In college, he was at the head of his class. “I was a very prominent student, one of the top three,” he says. He had studied engineering, but he ended up working in heavy equipment maintenance since, because of his beliefs, he couldn’t get a good job.

“I had never tasted a banana. I had never tasted peanut butter.”

“The politics of our country was trying to destroy the church,” he says. “I was given the opportunity to take part in that process. I feared that someday I would be forced to.”

So at age 36, Chaban fled Ukraine with his wife and three kids. A few months passed in Rome as he waited for their refugee paperwork to go through. He began learning English and working odd jobs in construction and on farms.

“At the time, we were just waiting for tomorrow,” he says. “It was nice to see the Western part of the world. I had never tasted a banana. I had never tasted peanut butter.”

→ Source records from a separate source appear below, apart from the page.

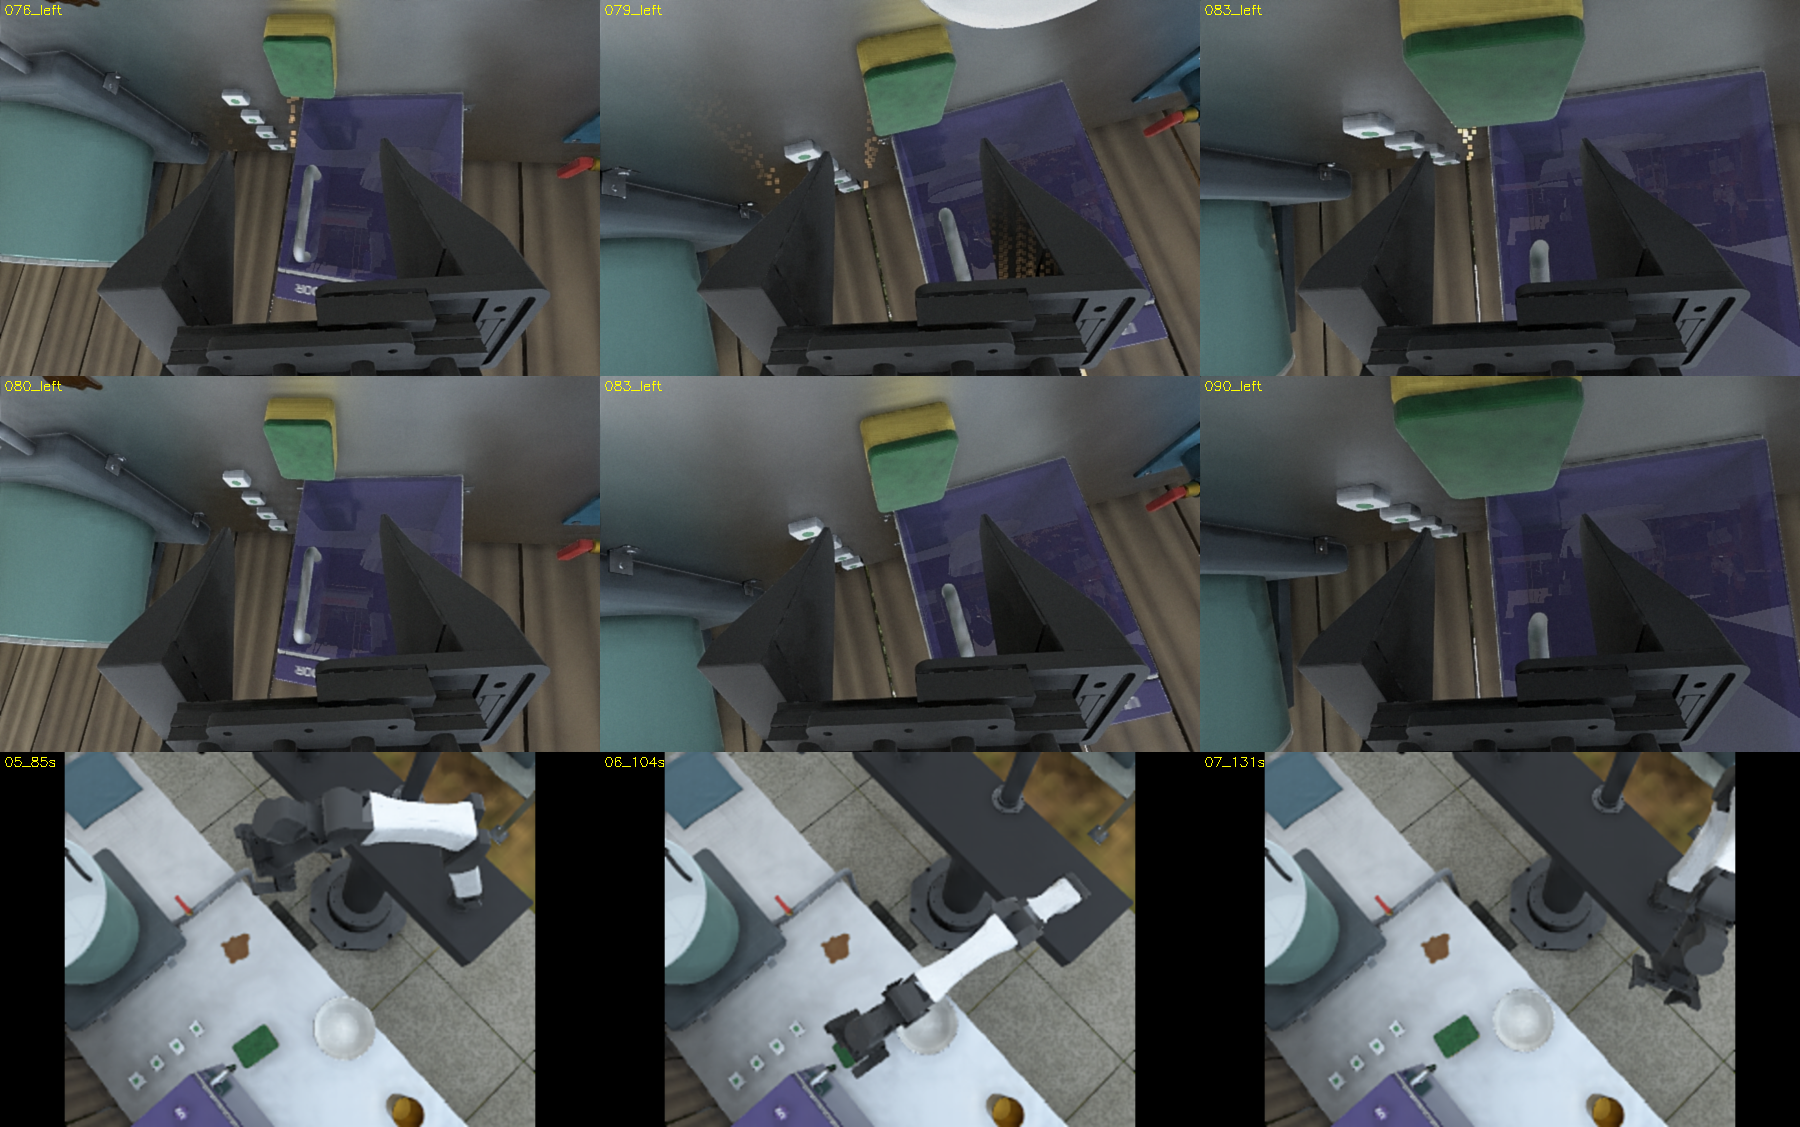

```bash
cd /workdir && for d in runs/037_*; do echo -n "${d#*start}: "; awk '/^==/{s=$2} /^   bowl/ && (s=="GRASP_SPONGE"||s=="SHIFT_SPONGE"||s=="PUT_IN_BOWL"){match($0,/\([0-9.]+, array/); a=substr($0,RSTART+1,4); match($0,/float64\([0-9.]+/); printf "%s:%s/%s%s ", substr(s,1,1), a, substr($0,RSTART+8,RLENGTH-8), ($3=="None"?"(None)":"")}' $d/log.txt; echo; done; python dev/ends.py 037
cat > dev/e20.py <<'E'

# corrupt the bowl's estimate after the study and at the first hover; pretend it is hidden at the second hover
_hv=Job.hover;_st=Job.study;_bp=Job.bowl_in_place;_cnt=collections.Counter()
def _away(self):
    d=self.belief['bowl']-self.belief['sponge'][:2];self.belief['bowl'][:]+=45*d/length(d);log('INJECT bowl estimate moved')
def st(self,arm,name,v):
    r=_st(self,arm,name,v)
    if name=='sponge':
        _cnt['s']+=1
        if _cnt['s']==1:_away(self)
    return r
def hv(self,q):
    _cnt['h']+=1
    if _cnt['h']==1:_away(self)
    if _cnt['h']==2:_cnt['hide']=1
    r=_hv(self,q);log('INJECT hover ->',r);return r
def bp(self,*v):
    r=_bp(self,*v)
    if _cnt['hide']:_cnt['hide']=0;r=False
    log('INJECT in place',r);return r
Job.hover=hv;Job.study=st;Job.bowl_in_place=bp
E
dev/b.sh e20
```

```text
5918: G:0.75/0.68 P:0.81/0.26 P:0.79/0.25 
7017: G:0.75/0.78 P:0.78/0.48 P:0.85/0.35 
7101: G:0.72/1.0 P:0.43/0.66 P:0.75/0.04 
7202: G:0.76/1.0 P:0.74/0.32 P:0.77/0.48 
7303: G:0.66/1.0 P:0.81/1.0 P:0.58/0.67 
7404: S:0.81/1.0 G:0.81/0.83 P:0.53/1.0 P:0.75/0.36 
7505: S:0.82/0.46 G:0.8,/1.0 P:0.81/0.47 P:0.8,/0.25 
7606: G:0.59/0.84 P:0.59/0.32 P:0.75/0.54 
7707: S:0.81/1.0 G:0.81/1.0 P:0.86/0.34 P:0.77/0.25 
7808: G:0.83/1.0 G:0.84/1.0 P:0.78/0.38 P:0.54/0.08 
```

He moved first to Tacoma, where he studied even harder to learn English, but it was difficult. One time, when he was first here, a woman gave him something. He wanted to say “thank you,” but he couldn’t.

“I had the words, but my mouth would not make the sounds,” he says.

He graduated from an English as a Second Language class in six months. After moving to Spokane in 1994, he became a certified Russian interpreter for WorkSource. He’s been a governor-appointed member of Washington’s New American Policy Council, and with World Relief he’s helped refugees find jobs and build community.

According to Chaban, who helped found the Valley’s Maranatha Slavic Christian Church, there are at

least 10 churches in the area that serve the Russian-speaking community. Up to 70 percent of Spokane’s Ukrainians are Christians, he says.

It’s America’s reputation as a Christian country that brought both Chaban and Kaprian here, but both men admit that America’s influence on their children and grandchildren was not something they were completely ready for.

When Chaban first came to America, his host family in Tacoma told him that his future grandkids would not consider themselves Ukrainian.

“I fought it, inside me,” he says. “But what can you do?” “[To] my grandkids, sometimes I say, ‘Why don’t you speak Russian with us?’” Kaprian says. “’Oh, because I’m American. I’m not a Russian.’ I say, ‘OK. OK. Never mind.’ It’s a natural process and we can’t do anything about it.”

He continues, saying that Ukrainians are getting used to becoming American, but Americans aren’t necessarily getting used to Ukrainians.

“When we lived in the Soviet Union, we were discriminated [against] because we were Christians,” he says. “And now we move to a new country, seeking freedom and we found it here, but it’s not a secret that there’s still some discrimination, particularly against any kind of immigrants. It doesn’t matter if you’re Ukrainian, Russian, Polish or African. It doesn’t even matter. Lots of American people, they just don’t like immigrants. They believe we steal their jobs and ruin their economy, which is absolutely not true.”

He pauses. “But mostly, I would say our people are happy here,” he says. “Some people say it doesn’t really matter where you live because it’s God’s earth everywhere. You can go anywhere you want to.”